» Recommended Reading List

Recommended Reading List

Cheating Our Kids: How Politics and Greed Ruin Education, by Joe Williams, Director of Democrats for School Choice

Journalist Joe Williams shows how parents can use consumer power to put children first, shining light on the special interests controlling our schools, where politics and pork infuse everything and our children’s education is compromised, . He argues that increased accountability and choice are necessary, and shows how the people can take back the education system, enhancing responsibility inherent in democracy. The solution is a new brand of hardball politics that demands competence from school leaders and shifts the power away from bureaucrats and union leaders to the people who have a the greatest reason to put kids first: concerned parents. With practical steps and uplifting examples of success, this is a manifesto to action.

 The Knowledge Deficit by E.D. Hirst, Jr.

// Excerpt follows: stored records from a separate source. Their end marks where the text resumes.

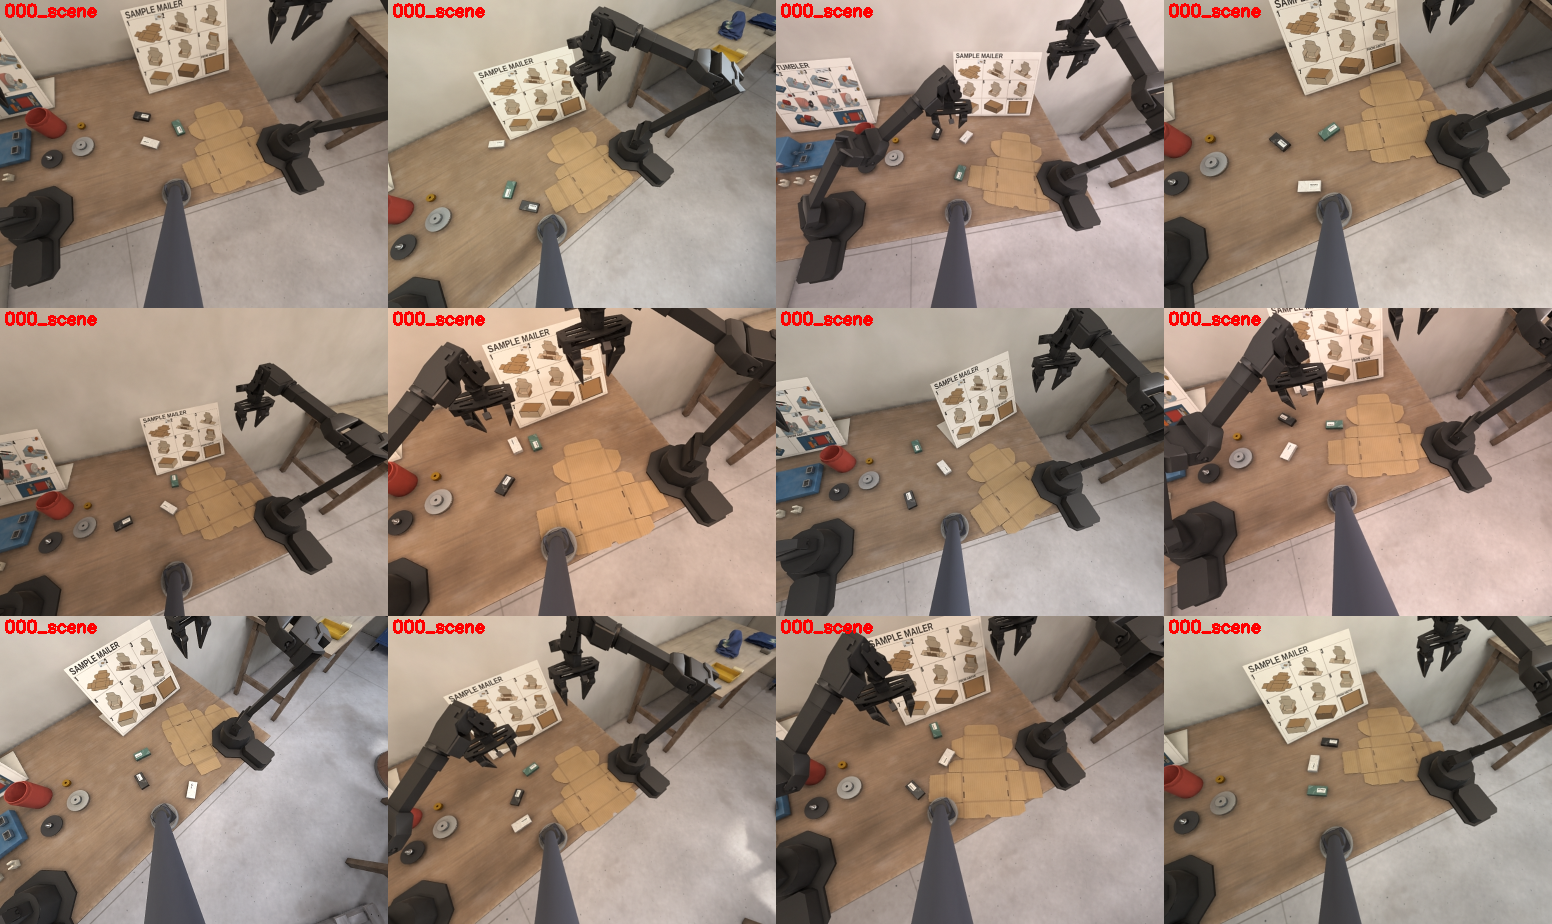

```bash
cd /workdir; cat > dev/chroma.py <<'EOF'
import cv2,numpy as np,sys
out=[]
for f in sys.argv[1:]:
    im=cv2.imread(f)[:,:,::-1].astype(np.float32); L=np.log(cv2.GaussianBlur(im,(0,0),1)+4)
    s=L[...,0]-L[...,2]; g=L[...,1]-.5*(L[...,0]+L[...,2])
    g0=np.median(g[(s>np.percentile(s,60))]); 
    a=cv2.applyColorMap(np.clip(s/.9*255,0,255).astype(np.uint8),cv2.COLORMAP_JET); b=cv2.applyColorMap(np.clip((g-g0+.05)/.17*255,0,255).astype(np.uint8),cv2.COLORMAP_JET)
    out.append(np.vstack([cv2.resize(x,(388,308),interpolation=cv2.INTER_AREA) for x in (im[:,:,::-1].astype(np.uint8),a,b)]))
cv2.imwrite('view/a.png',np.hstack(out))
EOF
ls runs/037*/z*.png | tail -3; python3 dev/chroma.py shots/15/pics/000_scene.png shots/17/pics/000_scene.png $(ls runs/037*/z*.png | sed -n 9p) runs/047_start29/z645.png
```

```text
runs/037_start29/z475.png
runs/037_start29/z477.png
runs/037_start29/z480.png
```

Closing the Shocking Education Gap for American Children

by E.D. Hirsch, Jr.

“We will achieve a just and prosperous society only when schools ensure that everyone commands enough shared knowledge to communicate effectively with everyone else.”
— E.D. Hirsch, Jr.

Everybody knows that an achievement gap exists in American schools. Everybody knows that American students do not perform as well on standardized tests as do their peers in other developed countries. But despite dollars spent and bills passed, there is no consensus on how to solve this problem.

In The Knowledge Deficit, noted education expert E. D. Hirsch, Jr., maps a way to close this achievement gap. He first describes the problem: many students, even those who have mastered reading skills early and quite well, begin to slide after fourth grade and fail at more difficult comprehension tasks. Why? Because skills instruction, alone, cannot compensate for lack of background knowledge — for the plenitude of facts and experiences required to understand more complex subjects.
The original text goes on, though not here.